Instruments de «nettoyage ethnique» ou de torture, les violences sexuelles subies par les Tchétchènes sont très peu punies en Russie. Le viol est un crime selon le code pénal russe (article 131-1), mais seuls quelques soldats de rang assez bas ont été jugés après la guerre en Tchétchénie. Emblématique: l’affaire Boudanov où le colonel du même nom avait été accusé de l’enlèvement, du viol et du meurtre d’une jeune Tchétchène.  La première autopsie avait conclu au viol, la deuxième au viol post-mortem: le jugement n’a pas retenu cette accusation, condamnant le militaire à dix ans de prison pour meurtre. Il avait pourtant été libéré de manière anticipée au bout de 5 ans, avant d’être assassiné en pleine rue cette année.

République démocratique du Congo: «Les pires violences sexuelles au monde»

  • 17.500 viols estimés en 2009 (ONU).
  • 40.000 viols dans la province du Sud-Kivu entre 2003 et 2008 (International Rescue Committee).

La République démocratique du Congo porte les stigmates du génocide rwandais. C’est en effet le gouvernement rwandais qui encourage les guerres civiles congolaises des années 1990. Comme au Rwanda, les viols à grande échelle sont monnaie courante. Le phénomène devient visible à la fin des années 1990 bien qu’il ait été perpétré bien avant.

En 2006, les Nations unies recensent 27.000 viols dans le pays: l’organisation internationale affirme que la violence sexuelle au Congo est «la pire au monde». La situation ne s’est pas améliorée depuis, notamment dans la province du Sud-Kivu où l’IRC dit avoir recueilli 40.000 victimes de viol entre 2003 et 2008. Selon un rapport de 2010 du Harvard Humanitairan Fund et Oxfam, les agressions touchent sans discrimination les femmes entre 3 et 80 ans. Soixante pour cent d’entre elles sont violées par des groupes armés. Le nombre de civils infligeant ces sévices a été multiplié par 17 entre 2004 et 2008 [PDF].

Selon Arnold Djuma, militant pour les droits de l’homme avec l’association SOPROP au Nord-Kivu, l’ethnie Hunde est la plus visée par les viols systématiques; les Hutus et les Nande «se disputent le deuxième et le troisième rang». Les ethnies frappées sont en général celles qui résistent le plus aux forces armées. Le viol «musèle un village», explique Arnold Djuma: c’est une manière de forcer l’adhésion aux rebelles par l’humiliation. Comme dans la plupart des conflits ethniques, c’est une arme efficace pour «nettoyer» les villages, mais aussi les ethnies séparées de force.

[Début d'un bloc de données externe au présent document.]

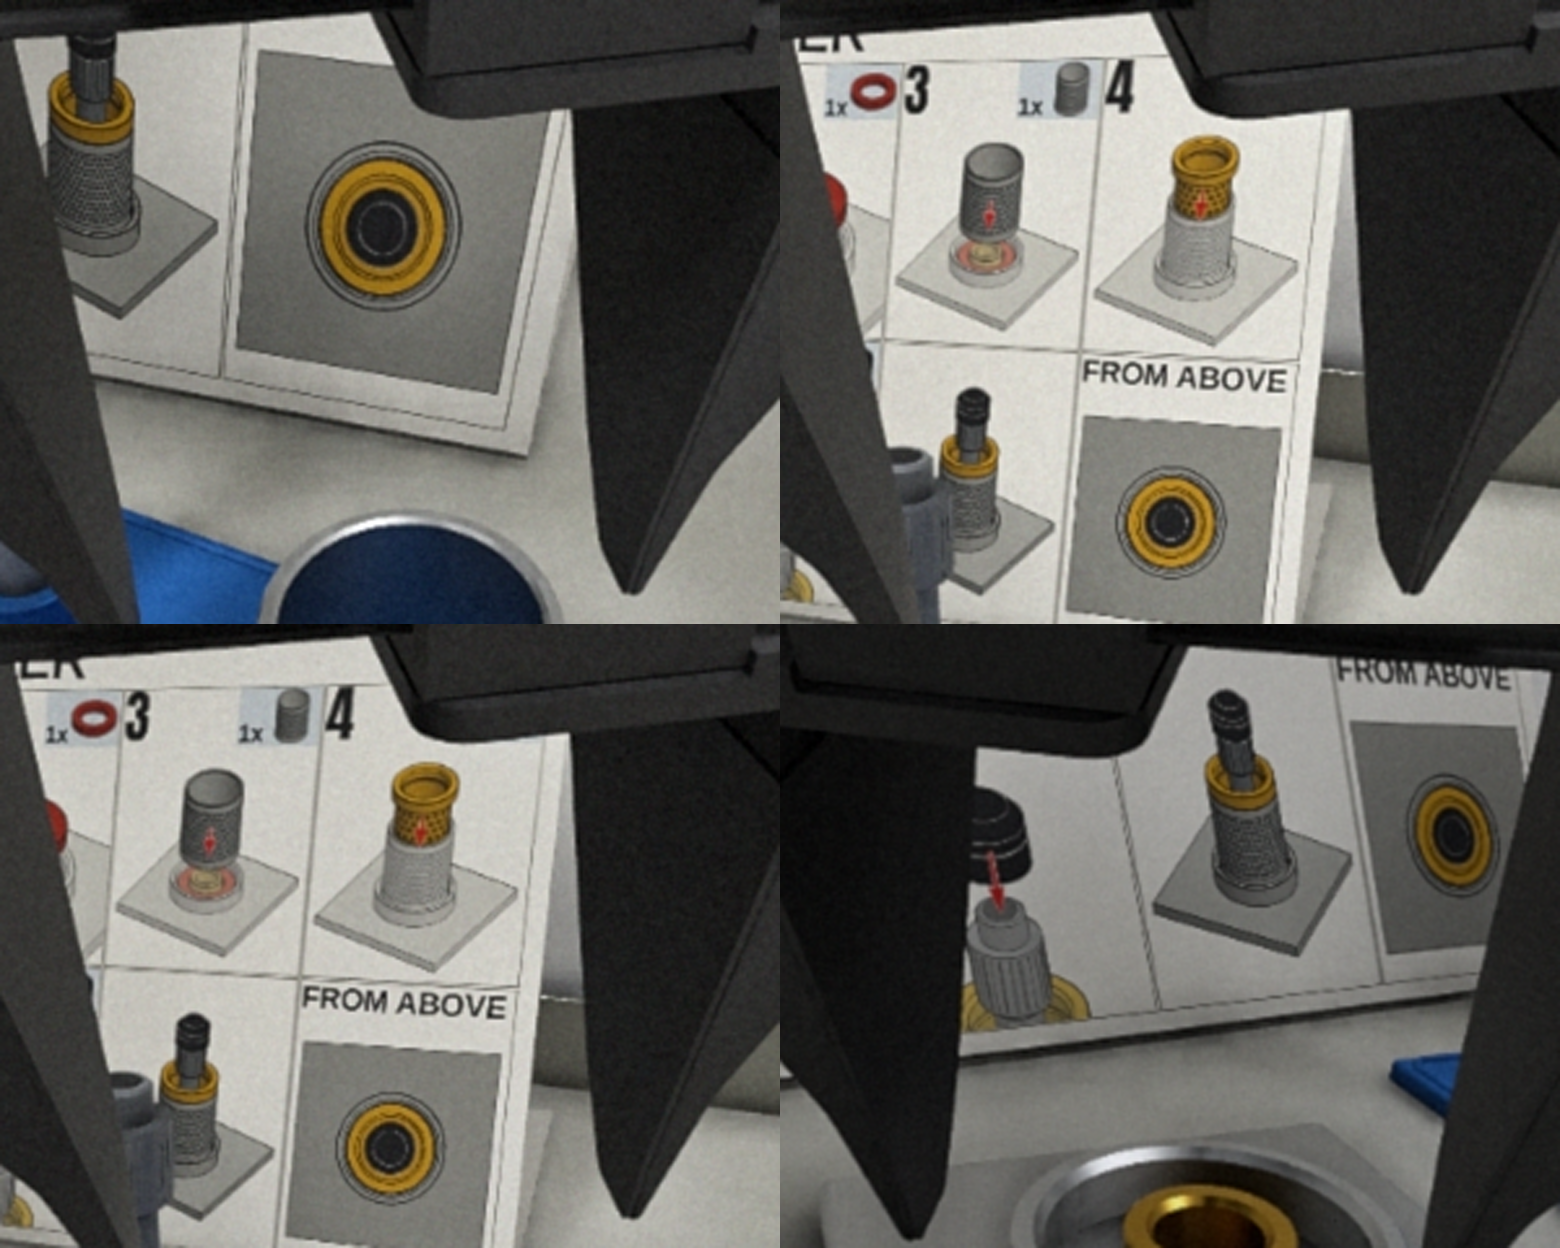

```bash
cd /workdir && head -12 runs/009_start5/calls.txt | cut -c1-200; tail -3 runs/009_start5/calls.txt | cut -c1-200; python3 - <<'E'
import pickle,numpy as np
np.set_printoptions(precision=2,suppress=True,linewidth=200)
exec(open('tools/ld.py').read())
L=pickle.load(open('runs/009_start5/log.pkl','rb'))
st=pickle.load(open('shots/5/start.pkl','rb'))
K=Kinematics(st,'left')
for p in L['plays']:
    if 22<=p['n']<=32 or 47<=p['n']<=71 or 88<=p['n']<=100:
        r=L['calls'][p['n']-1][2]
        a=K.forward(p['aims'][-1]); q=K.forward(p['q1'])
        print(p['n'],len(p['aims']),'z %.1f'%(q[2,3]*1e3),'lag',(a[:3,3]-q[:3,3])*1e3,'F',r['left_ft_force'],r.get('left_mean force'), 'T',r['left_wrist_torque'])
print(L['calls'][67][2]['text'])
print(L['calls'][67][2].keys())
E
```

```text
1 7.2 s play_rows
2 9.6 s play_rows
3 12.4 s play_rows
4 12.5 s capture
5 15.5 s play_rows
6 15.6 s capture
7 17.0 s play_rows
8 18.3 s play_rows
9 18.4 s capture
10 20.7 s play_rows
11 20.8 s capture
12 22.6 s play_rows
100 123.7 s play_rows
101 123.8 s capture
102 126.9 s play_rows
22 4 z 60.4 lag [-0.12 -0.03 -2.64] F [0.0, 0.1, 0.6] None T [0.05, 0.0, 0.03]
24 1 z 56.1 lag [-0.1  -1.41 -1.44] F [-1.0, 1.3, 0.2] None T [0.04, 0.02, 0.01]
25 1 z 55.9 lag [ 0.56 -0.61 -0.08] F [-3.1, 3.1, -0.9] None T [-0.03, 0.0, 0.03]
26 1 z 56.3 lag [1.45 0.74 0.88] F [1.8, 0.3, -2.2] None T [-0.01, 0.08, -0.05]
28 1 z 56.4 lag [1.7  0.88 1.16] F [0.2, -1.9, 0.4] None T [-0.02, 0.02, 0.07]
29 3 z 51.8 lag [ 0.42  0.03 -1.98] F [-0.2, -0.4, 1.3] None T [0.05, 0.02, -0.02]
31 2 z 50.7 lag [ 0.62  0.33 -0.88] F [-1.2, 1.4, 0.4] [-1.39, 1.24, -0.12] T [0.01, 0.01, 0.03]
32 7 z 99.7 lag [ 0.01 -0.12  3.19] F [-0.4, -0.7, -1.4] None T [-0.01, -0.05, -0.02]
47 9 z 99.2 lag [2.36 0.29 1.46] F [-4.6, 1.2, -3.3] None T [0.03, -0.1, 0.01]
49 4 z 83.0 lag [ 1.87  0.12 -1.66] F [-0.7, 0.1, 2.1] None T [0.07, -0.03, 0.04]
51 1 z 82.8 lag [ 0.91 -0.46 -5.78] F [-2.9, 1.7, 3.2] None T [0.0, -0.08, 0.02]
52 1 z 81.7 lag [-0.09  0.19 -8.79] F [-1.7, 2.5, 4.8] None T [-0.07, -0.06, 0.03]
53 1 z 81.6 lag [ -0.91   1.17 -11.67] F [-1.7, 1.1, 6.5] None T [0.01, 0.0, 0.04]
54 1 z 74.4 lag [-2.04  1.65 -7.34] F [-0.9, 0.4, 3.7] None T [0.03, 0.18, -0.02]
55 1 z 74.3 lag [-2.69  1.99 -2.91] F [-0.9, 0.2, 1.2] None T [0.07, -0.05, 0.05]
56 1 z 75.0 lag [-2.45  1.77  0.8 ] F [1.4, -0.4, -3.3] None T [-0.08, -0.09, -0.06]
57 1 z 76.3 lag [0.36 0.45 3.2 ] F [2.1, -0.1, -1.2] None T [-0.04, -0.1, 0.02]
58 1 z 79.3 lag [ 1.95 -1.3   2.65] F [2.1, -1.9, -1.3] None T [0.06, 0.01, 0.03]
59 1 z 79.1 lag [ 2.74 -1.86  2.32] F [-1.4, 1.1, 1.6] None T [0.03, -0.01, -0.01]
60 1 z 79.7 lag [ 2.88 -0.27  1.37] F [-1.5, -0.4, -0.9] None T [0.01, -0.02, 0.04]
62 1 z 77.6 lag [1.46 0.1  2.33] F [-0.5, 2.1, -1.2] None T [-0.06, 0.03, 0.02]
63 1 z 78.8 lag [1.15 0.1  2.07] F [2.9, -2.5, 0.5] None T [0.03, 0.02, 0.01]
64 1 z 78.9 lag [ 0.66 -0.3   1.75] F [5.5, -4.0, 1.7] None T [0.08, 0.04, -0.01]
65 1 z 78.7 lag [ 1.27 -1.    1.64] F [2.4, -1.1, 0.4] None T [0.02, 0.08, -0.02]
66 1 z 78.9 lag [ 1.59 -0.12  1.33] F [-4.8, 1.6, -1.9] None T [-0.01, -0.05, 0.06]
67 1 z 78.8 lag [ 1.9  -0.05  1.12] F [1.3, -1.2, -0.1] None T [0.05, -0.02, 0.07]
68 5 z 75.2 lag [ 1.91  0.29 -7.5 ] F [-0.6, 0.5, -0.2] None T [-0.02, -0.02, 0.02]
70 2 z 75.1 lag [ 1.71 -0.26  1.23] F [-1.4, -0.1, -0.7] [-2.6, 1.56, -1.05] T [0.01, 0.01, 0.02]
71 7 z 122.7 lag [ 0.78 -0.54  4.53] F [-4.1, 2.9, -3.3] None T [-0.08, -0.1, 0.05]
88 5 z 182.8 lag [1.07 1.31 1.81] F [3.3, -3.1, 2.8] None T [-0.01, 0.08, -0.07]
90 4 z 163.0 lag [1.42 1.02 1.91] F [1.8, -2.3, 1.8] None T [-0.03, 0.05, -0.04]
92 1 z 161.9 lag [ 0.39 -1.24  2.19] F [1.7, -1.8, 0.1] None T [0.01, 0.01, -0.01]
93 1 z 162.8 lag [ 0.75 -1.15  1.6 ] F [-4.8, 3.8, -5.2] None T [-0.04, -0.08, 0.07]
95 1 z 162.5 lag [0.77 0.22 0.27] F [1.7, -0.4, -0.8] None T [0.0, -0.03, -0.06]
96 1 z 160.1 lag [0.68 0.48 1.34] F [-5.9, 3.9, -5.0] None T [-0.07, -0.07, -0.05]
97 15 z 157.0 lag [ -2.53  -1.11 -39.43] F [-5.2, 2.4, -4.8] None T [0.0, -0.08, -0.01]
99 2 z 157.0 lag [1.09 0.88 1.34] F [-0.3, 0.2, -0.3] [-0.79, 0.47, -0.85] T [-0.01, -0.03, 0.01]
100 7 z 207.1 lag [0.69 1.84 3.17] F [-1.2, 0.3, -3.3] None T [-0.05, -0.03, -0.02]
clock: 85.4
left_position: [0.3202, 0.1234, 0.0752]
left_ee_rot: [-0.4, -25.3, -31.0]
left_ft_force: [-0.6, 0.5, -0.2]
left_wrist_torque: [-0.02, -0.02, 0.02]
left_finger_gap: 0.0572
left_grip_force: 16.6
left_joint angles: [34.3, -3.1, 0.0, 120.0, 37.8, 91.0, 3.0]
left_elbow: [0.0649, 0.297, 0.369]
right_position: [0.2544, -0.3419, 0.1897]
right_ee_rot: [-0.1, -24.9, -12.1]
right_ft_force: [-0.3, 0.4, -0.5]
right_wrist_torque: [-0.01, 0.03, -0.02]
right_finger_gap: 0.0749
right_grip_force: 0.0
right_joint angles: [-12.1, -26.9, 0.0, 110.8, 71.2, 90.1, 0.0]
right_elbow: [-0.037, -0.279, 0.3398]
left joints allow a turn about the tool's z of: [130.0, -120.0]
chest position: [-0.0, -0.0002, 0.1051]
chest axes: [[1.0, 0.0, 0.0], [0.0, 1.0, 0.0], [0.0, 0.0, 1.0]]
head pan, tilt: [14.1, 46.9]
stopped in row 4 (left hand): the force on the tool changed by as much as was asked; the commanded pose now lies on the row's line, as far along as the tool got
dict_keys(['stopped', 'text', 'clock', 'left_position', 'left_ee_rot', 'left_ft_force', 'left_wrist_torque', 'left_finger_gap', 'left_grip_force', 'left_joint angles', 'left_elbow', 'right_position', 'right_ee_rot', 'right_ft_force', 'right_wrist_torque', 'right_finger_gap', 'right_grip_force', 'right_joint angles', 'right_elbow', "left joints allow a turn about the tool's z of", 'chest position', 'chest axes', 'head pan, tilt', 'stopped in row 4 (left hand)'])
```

L’extermination des différents peuples pourrait également passer par l’infection des femmes violées par le virus du sida. On soupçonne les gouvernements rwandais et ougandais d’envoyer des porteurs du virus dans leurs troupes pour attaquer les femmes.

Le viol homosexuel est pratiqué comme une torture, bien qu’il soit plus rare. Dans tous les cas, la justice –corrompue– n’agit que rarement, bien que le colonel Kifaru accusé d’avoir violé plus de 200 femmes avec ses troupes ait récemment été arrêté. En février, un colonel a été condamné à 20 ans de prison, notamment pour viol. Il avait attaqué un village où 35 femmes avaient été abusées.

Libye: les troupes de Kadhafi dopées au Viagra

  • Pas d’estimation disponible

Les révoltes contre Mouammar Kadhafi sont réprimées dans le sang depuis le début de l’année 2011. Le viol ferait partie de l’arsenal des pro-Kadhafi. Selon le procureur de la Cour pénale internationale, Luis Moreno Ocampo, le dirigeant libyen aurait commandité des viols en masse afin de terroriser les rebelles.

Preuve avancée par la CPI: des «containers entiers» de stimulants sexuels «du type Viagra» auraient été commandés par la Libye pour «augmenter la possibilité de violer les femmes». La politique officielle serait donc d’encourager les violences sexuelles systématiques. Le clan Kadhafi dément: le porte-parole du gouvernement Moussa Ibrahim avait parlé d’une «histoire insensée» et invité les associations humanitaires à «faire enquête».  Aucun chiffre définitif n’a encore été communiqué par les organisations non gouvernementales.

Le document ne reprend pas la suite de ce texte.